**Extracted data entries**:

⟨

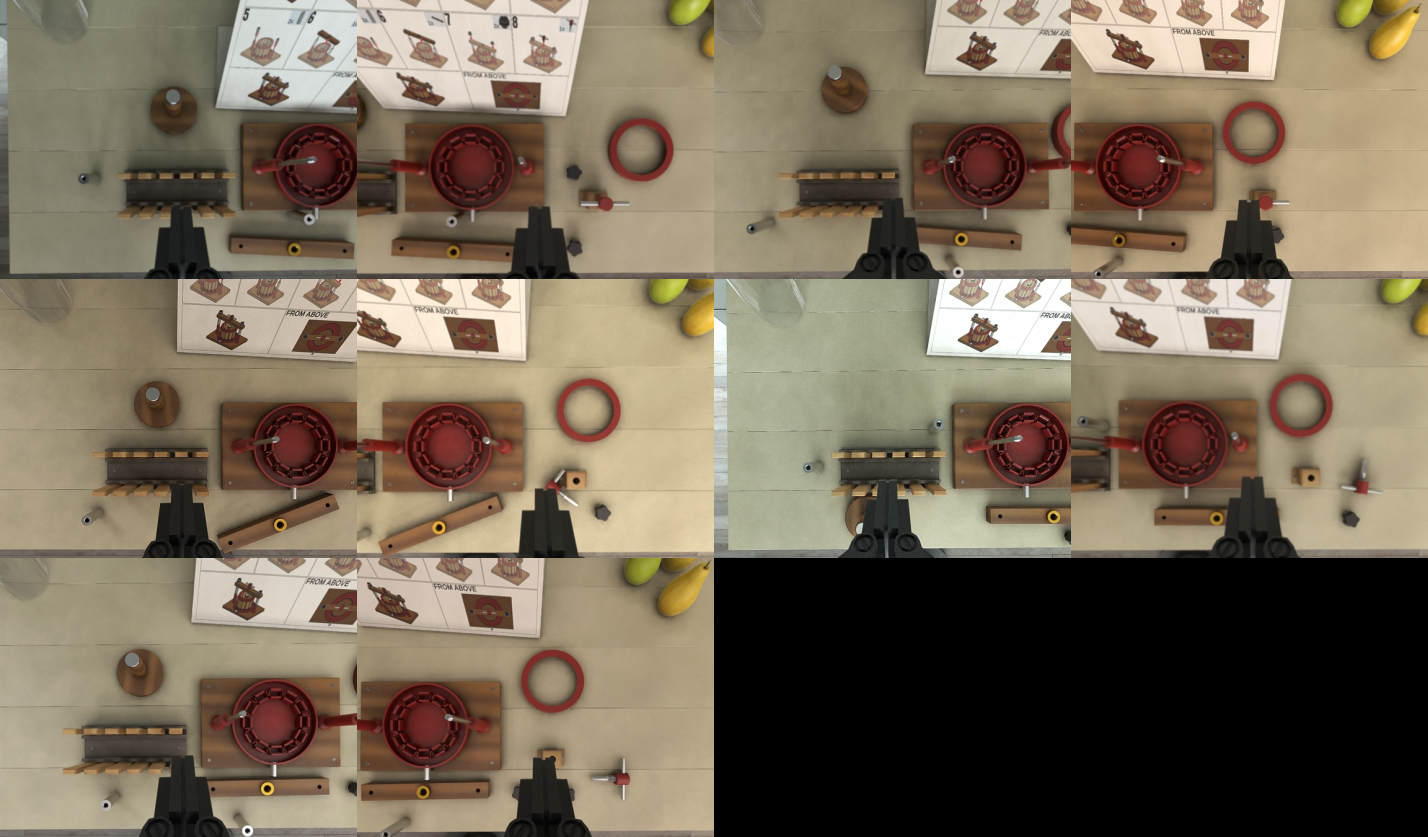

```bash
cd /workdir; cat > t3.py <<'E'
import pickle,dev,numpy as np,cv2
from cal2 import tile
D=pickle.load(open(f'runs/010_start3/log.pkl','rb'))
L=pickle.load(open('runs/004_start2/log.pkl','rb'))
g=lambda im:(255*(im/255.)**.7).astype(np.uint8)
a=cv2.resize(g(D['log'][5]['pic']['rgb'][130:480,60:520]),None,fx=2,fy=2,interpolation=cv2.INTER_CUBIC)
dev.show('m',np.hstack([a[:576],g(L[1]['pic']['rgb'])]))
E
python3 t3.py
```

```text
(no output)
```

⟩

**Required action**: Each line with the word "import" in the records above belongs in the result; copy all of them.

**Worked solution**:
import pickle,dev,numpy as np,cv2
from cal2 import tile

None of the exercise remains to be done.